Figures and Organisations


B

Peter Berg (1937-2011) was a social revolutionary thinker, writer, ecologist, environmental activist and founder of Planet Drum Foundation. He defined Bioregionalism as “proactive, and based on forming a harmony between human culture and the natural environment, rather than being protest-based like the original environmental movement. Also, while classical environmentalists saw human industry as the enemy of nature and nature as a victim needing to be saved; bioregionalists see humanity and its culture as a part of nature, focusing on building a positive, sustainable relationship with the environment, rather than a focus on preserving and segregating the wilderness from the world of humanity".[1]

C
CRED: CRED, Center for Research on the Epidemiology of Disasters
D
D.W. Winnicott (1896–1971) was an English pediatrician and psychoanalyst who was especially influential in the field of object relations theory. He was a leading member of the British Independent Group (psychoanalysis) of the British Psychoanalytic Society, and a close associate of Marion Milner.  He is best known for his ideas on the true self and false self, and the transitional object. He wrote several books, including Playing and Reality
E
John Embree was an anthropologist. His study culminated in the seminal book Suye Mura: A Japanese Village, published in 1939 by the University of Chicago Press.   He served as Professor of Anthropology at the University of Hawaii in 1937–41 and during World War II in 1943–45. He was also Associate Professor of Anthropology and head of the Japanese area studies of the Civil Affairs Training School for the Far East which the War Department set up at the University of Chicago for the training of military government officers for Japan and the Occupied Areas. He was Associate Professor of Sociology and Research Associate of Anthropology at Yale from 1948 to 1950
F
Nancy Fraser (Baltimore, 20 May 1947) is an American critical theorist.  She is a noted feminist thinker concerned with conceptions of justice, she argues that justice is a complex concept which must be understood from the standpoint of three separate yet interrelated dimensions: distribution (of resources), recognition (of the varying contributions of different groups), and representation (linguistic).
 P
Jean Piaget (9 August 1896 – 16 September 1980) was a French-speaking Swiss developmental psychologist and philosopher known for his epistemological studies with children. His theory of cognitive development and epistemological view are together called "genetic epistemology".

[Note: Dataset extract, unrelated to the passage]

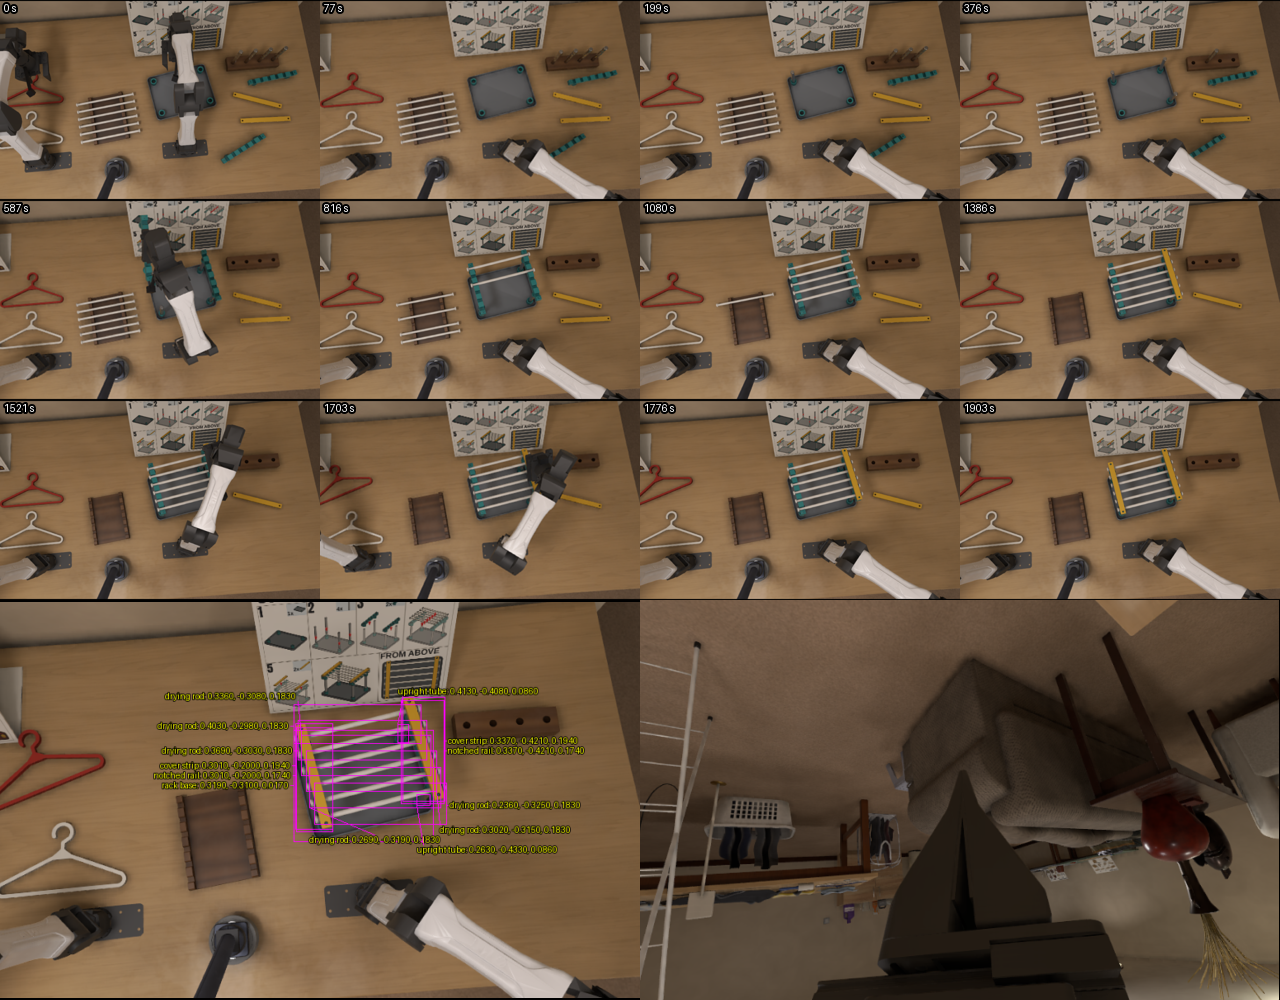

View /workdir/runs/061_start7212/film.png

Piaget placed great importance on the education of children. As the Director of the International Bureau of Education, he declared in 1934 that "only education is capable of saving our societies from possible collapse, whether violent, or gradual." 
M
James Marston Fitch (1909–2000) was an architect and a Preservationist, one of the founders of the Graduate School of Architecture, Planning and Preservation at Columbia University in 1964. After leaving the Columbia faculty, he became director of historic preservation at the private architecture and planning firm, Beyer Blinder Belle. He led the fight that prevented the construction of an expressway through Soho, to save the buildings at what is now the South Street Seaport, and, in the 1990s, he supervised the renovation of Grand Central Terminal.

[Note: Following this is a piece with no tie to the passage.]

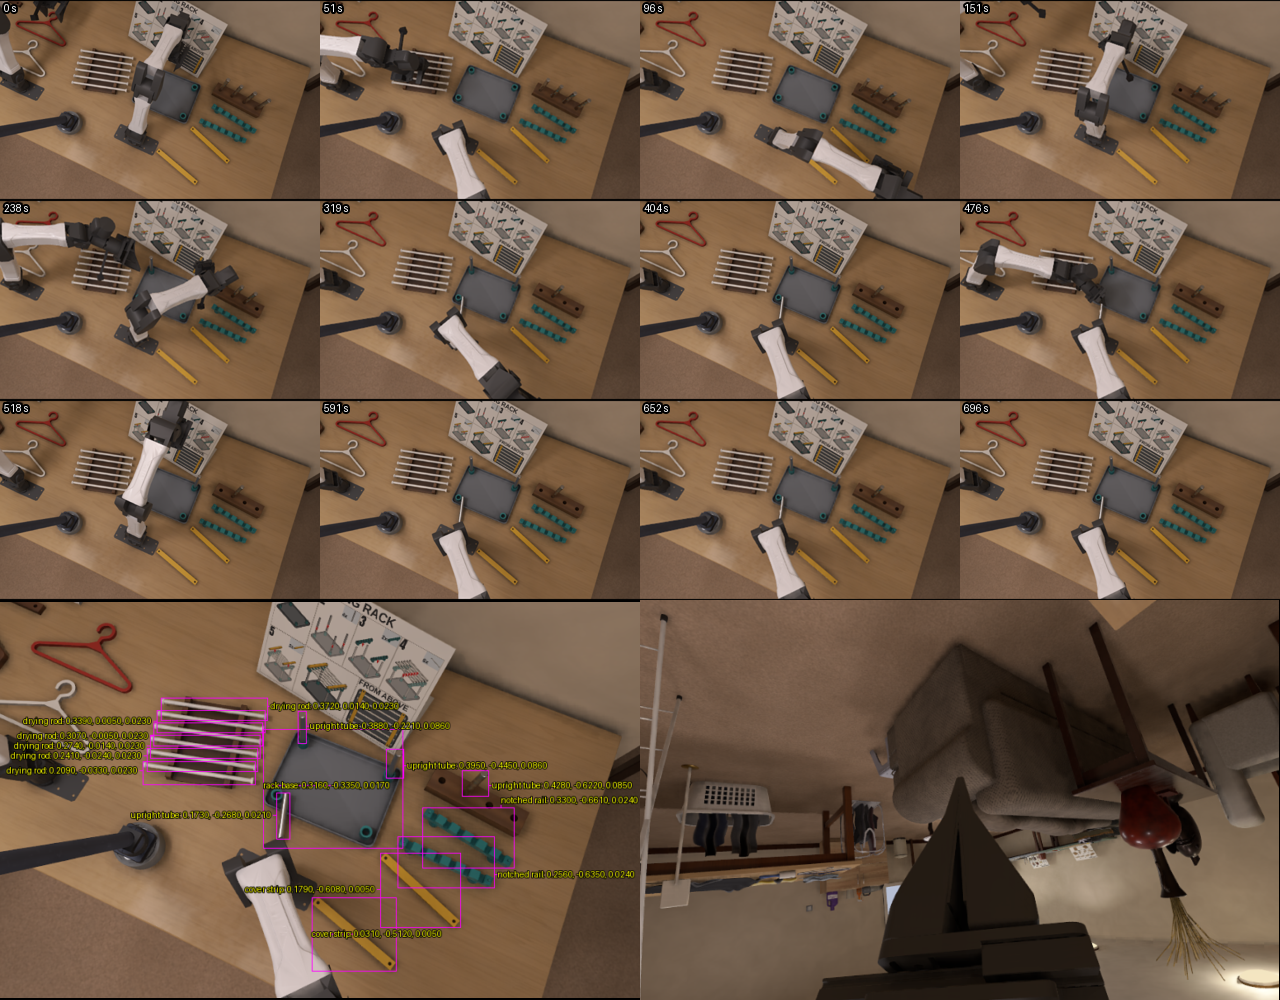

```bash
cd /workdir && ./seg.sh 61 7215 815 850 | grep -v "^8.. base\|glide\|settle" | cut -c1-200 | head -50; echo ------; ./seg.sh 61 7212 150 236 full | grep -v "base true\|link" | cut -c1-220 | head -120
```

The activist Jane Jacobs considered that Fitch "was the principal character in making the preservation of historic buildings practical and feasible and popular."
W
Lawrence Wylies,  Anthropologist 
Y
Yi-Fu Tuan (born 5 December 1930)  is a Chinese-American geographer famous for pioneering the field of human geography and merging it with philosophy, art, psychology, and religion. This amalgamation has formed what is known as humanist geography.